September 19, 2010
Since the outbreak of the financial crisis, the U.S. economy has continued to decline. In particular, the soaring unemployment rate has reached a very high level, exceeding the critical point of 10 percent in 2009, and it is now still as high as 9.6 percent.
With only less than two months ahead of the U.S. midterm congressional elections, the congressmen who cannot find an effective method to solve the unemployment problem — the key to keeping their seats — have chosen the RMB issue as their target in the country’s dense trade protectionist atmosphere.
According to the logic of congressmen and some economists, the artificially undervalued RMB exchange rate has given China’s export products unfair comparative advantages, which widen the trade deficits between China and the United States, and subsequently have taken away job opportunities in the United States.
Many reasonable Americans refuted the logic in theory and practice. Philip Levy, a scholar at the American Enterprise Institute said economic data shows the RMB exchange rate is not the reason behind the trade deficit between China and the United States, nor is it necessarily associated with the unemployment rate in the United States.
On Sept. 15, a piece of less-noticed news came from the other side of the earth when American congressmen were heatedly discussing how to force the RMB exchange rate to appreciate at a hearing of the House Education and Labor Committee. China’s Anshan Iron and Steel Group Corp (Ansteel) signed an official agreement with U.S-based Steel Development Company (SDC) in Beijing to build a steel mill in the United States.
Under the agreement, the two sides will jointly establish a plant to produce deformed steel bars with an annual output of 300,000 tons in Amory, Mississippi in the southeastern area of the United States. This is Chinese enterprises’ first steel production project in the United States.
However, the project, which will not only stimulate the American economy but also create job opportunities, encountered unexpected obstacles in the United States. Fortunately, the U.S. government finally approved the investment, setting a precedent for a Chinese steel company to build a steel mill in the United States.
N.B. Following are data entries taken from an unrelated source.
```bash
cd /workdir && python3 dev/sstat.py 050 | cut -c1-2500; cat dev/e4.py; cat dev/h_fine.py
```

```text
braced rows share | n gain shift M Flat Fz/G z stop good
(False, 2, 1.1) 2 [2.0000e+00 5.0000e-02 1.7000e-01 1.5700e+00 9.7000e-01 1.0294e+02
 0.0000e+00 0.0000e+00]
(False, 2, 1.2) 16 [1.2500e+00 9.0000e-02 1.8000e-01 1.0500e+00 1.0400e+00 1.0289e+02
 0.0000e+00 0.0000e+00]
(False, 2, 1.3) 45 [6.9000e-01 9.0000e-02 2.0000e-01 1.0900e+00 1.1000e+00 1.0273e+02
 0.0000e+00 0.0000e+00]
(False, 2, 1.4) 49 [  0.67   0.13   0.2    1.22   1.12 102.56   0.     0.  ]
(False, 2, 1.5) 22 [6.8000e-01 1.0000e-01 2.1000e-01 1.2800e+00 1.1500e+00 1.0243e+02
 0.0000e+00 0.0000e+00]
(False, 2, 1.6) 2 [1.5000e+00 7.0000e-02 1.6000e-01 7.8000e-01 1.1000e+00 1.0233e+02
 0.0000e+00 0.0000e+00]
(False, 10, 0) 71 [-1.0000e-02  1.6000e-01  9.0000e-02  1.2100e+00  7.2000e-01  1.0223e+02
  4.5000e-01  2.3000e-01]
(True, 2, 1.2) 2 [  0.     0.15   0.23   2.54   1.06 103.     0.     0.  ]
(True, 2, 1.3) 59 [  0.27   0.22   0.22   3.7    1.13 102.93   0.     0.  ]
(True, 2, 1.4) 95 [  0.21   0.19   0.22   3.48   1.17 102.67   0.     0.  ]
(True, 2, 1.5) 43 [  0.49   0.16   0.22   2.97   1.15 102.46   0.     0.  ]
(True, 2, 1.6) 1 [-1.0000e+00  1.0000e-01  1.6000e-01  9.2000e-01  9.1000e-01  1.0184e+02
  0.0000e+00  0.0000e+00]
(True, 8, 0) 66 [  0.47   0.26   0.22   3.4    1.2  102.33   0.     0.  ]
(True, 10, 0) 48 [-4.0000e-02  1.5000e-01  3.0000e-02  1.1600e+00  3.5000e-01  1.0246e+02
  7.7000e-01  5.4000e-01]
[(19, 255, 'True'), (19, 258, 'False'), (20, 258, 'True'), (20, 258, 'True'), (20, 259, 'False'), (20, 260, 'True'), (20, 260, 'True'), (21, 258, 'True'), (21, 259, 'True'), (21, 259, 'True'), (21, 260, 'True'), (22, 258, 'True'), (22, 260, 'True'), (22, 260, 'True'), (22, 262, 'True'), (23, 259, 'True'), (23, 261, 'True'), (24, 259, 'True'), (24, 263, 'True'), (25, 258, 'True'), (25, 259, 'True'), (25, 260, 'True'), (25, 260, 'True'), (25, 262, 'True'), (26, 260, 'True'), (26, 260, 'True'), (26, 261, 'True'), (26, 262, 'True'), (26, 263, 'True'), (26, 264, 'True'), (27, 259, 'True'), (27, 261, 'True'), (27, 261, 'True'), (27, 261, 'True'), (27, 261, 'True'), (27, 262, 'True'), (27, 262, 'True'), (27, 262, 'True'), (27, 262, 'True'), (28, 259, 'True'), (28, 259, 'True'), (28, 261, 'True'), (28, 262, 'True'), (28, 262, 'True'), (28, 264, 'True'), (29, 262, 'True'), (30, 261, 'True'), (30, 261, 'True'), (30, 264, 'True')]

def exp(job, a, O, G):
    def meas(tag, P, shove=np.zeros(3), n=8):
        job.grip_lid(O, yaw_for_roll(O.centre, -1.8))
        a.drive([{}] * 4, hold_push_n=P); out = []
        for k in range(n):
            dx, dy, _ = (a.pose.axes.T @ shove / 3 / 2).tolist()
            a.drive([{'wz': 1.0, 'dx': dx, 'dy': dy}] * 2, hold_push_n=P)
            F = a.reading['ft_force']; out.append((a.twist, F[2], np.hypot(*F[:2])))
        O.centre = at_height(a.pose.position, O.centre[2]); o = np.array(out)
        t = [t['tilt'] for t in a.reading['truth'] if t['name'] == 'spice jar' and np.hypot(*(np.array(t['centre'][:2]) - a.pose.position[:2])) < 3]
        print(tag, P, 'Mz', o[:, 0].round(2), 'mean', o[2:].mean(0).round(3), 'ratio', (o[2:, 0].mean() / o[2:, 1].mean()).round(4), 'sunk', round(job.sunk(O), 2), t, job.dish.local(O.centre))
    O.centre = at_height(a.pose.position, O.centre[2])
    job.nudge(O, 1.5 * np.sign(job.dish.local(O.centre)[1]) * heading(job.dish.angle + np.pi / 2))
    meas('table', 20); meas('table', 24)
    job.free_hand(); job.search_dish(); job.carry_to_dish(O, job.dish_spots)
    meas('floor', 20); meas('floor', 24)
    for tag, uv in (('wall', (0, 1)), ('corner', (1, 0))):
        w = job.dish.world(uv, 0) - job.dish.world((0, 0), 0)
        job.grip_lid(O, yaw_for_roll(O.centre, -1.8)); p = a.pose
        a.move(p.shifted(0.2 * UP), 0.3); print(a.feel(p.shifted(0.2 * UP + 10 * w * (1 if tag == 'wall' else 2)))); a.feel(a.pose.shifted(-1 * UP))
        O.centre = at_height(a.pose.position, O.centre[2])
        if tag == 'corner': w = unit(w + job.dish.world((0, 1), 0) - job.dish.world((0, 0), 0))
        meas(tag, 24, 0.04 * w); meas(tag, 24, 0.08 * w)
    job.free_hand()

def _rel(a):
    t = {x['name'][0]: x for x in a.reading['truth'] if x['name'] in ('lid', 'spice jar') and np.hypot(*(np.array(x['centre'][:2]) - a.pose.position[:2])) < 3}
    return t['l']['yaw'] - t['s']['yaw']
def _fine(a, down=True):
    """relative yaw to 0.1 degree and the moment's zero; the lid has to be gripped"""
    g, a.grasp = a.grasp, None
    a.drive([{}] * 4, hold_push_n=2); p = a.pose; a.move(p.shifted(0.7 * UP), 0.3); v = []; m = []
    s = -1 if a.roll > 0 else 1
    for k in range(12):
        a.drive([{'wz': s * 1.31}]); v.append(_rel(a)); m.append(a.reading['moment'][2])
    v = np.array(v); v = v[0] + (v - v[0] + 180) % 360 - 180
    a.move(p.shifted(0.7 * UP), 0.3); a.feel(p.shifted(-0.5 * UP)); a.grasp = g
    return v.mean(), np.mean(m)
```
The success of Anshan Iron and Steel Group reminds us of a large number of Chinese companies’ failure to open up shop in the U.S. market. For example, China National Offshore Oil Corporation tried to acquire the Union Oil Company of California; Huawei tried to purchase U.S. software supplier 2Wire Inc. and Motorola Inc.’s wireless equipment unit; and Northwest Nonferrous International Investment Company tried to purchase a tiny Nevada gold mining company Firstgold, but all the proposed purchases were blocked by the U.S. government.
From a purely economic point of view, these investments would have helped to accelerate the U.S. economic recovery and create many job opportunities for the American people. However, because they were from China, the U.S. congressmen who had given top priority to increasing employment seemed to forget the severe unemployment problem in their country, and started playing the “U.S. national security” card again and again.
The U.S. congressmen and interest groups are opposed to Chinese currency policies and have been forcing China to revalue the RMB, and their reason is that the undervalued RMB has led to job losses in the United States. When Chinese companies planned to invest in the United States, which would create a large number of job opportunities, they still said no, and their new reason is that these investments will threaten U.S. national security.
Derek Scissors, an expert on the Chinese economy at the U.S.-based Heritage Foundation, explained that the U.S. opposition to China in terms of the RMB and investments seems to be self-contradictory, but in fact, the ultimate purpose is the same, which is to harm China.